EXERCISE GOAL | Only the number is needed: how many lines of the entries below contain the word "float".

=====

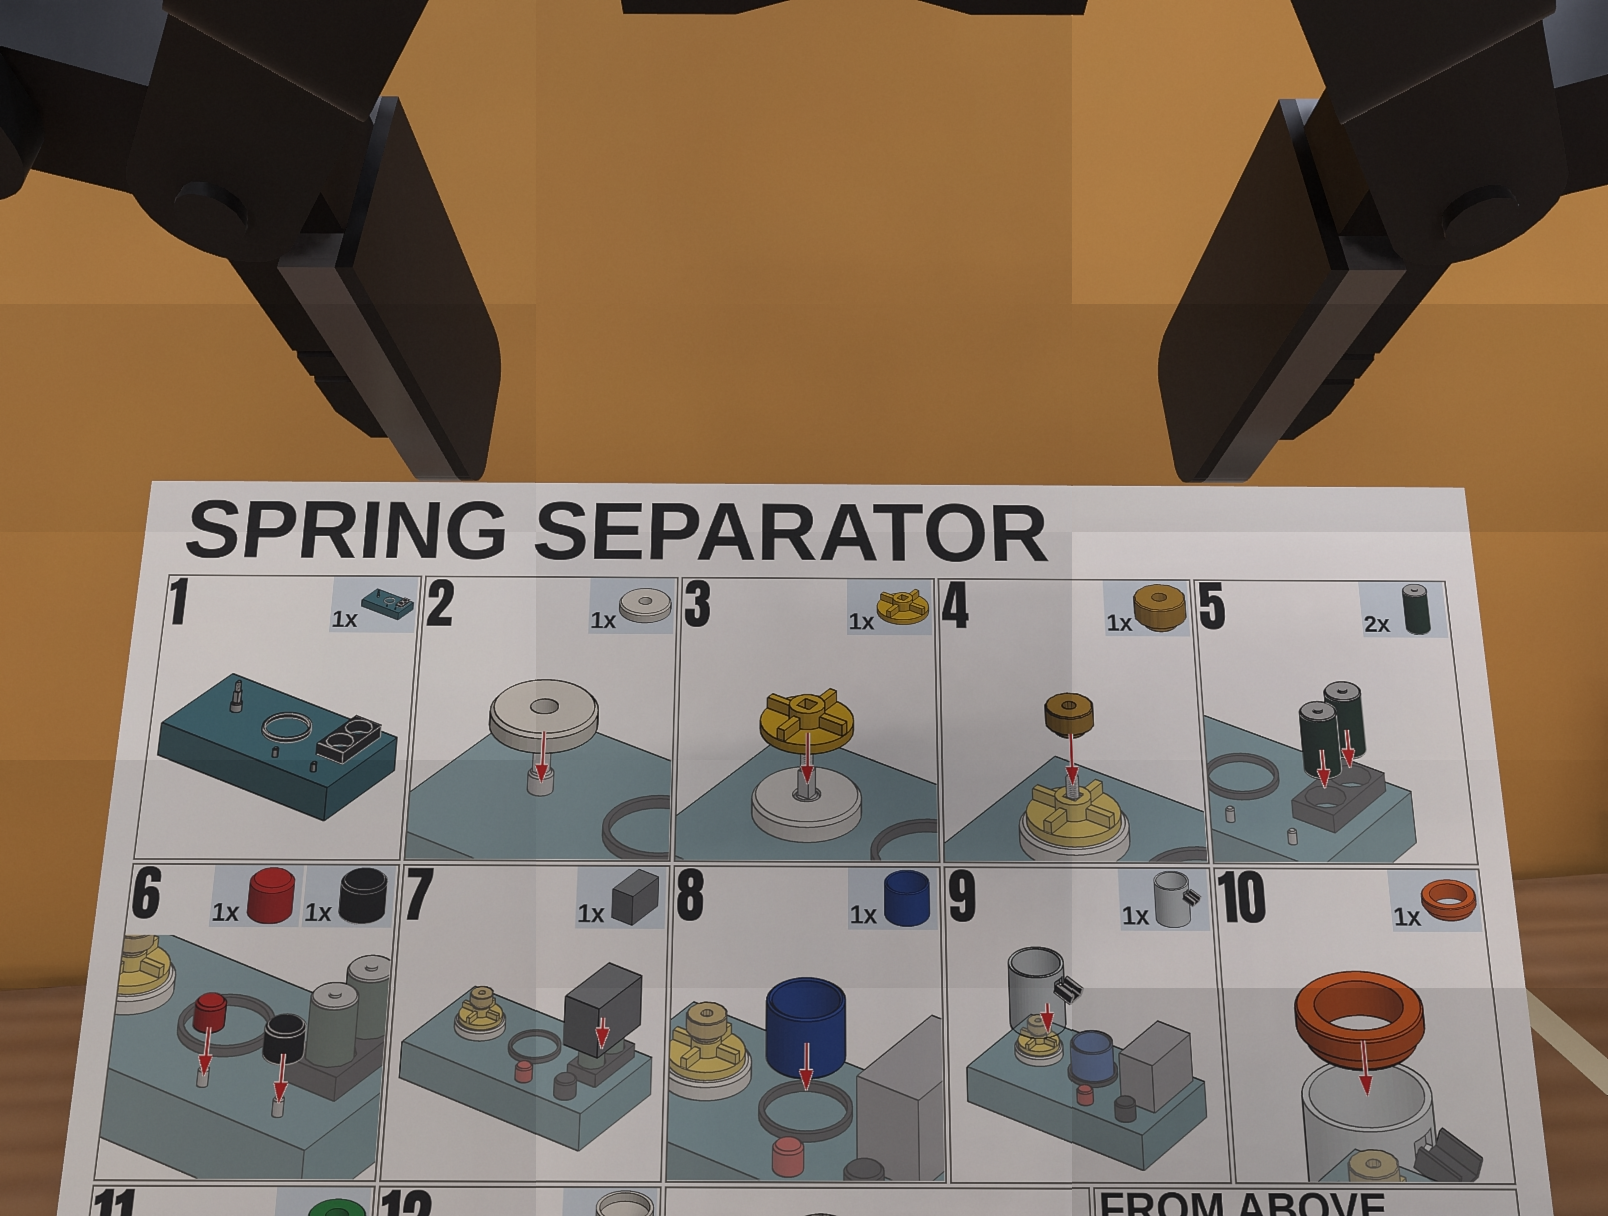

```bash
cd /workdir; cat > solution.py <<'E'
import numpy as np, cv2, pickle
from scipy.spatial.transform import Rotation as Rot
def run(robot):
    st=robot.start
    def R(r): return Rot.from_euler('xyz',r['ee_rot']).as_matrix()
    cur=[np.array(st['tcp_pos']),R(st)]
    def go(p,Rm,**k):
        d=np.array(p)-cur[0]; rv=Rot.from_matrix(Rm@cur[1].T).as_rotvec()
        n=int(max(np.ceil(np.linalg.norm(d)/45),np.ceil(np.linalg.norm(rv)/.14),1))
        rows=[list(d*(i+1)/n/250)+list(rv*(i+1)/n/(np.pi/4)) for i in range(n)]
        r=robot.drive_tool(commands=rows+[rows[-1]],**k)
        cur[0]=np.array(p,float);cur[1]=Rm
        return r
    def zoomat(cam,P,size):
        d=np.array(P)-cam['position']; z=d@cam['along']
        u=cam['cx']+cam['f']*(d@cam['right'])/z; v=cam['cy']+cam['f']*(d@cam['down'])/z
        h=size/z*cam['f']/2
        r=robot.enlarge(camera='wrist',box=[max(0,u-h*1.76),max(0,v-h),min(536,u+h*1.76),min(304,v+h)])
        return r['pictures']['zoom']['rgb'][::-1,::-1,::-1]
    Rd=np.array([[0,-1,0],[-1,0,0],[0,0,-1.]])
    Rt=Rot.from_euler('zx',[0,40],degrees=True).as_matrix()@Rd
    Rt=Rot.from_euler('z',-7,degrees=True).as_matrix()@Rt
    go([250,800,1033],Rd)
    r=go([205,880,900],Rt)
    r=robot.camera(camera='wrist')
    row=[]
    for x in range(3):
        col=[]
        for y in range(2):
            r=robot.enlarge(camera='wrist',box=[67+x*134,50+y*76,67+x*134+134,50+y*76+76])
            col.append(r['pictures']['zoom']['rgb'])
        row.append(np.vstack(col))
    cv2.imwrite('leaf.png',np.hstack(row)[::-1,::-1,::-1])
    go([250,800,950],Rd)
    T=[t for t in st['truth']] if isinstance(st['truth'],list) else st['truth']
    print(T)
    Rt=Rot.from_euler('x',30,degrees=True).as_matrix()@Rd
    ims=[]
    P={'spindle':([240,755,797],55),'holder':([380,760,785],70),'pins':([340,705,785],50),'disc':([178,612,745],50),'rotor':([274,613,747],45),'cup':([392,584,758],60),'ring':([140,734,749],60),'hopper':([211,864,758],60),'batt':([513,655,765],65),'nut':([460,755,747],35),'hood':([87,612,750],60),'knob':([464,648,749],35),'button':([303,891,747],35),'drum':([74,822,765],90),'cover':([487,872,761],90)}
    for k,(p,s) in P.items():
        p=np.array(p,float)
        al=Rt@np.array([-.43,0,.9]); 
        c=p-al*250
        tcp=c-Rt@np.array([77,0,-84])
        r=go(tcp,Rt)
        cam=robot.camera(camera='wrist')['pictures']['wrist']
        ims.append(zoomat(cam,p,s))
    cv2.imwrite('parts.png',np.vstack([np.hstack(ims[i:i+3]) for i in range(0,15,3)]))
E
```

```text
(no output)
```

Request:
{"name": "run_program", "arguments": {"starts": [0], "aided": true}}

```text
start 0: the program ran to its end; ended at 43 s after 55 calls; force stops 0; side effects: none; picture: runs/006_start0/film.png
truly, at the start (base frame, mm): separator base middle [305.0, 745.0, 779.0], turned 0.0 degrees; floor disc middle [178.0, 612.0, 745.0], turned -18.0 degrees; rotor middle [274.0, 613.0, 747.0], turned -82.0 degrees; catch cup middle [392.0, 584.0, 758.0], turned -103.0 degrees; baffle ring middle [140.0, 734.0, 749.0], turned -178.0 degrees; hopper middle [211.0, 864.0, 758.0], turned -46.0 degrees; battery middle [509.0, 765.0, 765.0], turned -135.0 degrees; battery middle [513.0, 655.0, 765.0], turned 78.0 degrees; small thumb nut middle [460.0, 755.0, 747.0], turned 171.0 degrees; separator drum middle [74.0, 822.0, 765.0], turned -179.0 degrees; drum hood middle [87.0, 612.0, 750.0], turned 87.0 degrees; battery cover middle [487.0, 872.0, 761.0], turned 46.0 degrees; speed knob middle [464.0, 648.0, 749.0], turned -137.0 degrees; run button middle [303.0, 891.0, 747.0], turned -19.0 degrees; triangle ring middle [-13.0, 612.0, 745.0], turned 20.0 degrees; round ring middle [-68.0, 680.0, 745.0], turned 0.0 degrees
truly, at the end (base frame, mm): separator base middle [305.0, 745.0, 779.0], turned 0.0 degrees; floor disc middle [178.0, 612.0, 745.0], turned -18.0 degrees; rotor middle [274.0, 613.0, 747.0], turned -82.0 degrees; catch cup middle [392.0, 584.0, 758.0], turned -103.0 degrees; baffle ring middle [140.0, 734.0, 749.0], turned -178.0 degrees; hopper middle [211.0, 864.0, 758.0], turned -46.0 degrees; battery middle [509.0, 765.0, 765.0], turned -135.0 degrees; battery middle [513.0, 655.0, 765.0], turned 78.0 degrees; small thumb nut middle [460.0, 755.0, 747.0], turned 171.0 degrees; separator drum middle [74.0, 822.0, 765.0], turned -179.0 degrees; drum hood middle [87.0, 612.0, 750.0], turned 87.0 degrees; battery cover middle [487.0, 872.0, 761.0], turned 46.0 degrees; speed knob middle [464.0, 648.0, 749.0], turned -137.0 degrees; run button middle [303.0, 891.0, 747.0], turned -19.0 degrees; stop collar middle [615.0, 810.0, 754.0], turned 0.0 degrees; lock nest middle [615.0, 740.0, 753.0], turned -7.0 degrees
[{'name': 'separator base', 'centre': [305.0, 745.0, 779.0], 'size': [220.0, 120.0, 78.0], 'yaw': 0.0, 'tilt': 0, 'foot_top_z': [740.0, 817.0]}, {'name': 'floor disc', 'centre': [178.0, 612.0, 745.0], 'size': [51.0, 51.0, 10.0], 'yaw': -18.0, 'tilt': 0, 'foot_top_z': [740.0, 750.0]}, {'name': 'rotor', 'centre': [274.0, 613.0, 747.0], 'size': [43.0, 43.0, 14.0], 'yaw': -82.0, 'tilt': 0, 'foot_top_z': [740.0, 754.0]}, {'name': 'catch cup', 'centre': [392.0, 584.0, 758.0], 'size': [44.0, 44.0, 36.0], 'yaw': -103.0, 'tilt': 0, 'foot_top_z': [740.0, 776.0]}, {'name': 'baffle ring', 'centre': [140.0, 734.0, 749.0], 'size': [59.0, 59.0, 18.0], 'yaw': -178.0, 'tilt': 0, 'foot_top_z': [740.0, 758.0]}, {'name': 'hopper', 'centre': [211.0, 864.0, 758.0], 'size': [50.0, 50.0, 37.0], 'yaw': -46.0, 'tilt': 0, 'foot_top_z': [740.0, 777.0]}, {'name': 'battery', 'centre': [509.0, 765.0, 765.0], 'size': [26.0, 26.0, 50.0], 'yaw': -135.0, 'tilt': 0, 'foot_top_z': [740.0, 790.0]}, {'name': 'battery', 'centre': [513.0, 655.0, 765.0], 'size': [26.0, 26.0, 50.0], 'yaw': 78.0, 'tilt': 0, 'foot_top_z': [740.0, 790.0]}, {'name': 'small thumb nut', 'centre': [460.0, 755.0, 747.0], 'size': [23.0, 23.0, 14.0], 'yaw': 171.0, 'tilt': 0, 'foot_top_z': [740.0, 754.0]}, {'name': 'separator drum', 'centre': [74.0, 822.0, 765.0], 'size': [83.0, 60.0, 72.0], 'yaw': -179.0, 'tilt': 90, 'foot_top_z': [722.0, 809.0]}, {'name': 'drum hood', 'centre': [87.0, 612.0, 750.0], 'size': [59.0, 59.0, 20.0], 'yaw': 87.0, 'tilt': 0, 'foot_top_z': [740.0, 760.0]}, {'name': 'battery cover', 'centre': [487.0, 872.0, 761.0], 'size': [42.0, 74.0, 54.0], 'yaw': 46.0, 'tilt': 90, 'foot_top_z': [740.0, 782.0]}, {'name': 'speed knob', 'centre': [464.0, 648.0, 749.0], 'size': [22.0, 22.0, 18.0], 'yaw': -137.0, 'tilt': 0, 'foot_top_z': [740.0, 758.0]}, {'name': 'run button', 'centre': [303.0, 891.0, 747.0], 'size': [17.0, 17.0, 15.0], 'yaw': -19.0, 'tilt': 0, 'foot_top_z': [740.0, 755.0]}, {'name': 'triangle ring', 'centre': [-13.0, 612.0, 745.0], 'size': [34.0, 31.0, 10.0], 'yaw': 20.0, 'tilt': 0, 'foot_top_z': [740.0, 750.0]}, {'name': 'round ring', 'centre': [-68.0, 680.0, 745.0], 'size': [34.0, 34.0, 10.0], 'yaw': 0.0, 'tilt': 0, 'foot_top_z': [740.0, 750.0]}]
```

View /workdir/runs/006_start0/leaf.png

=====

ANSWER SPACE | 2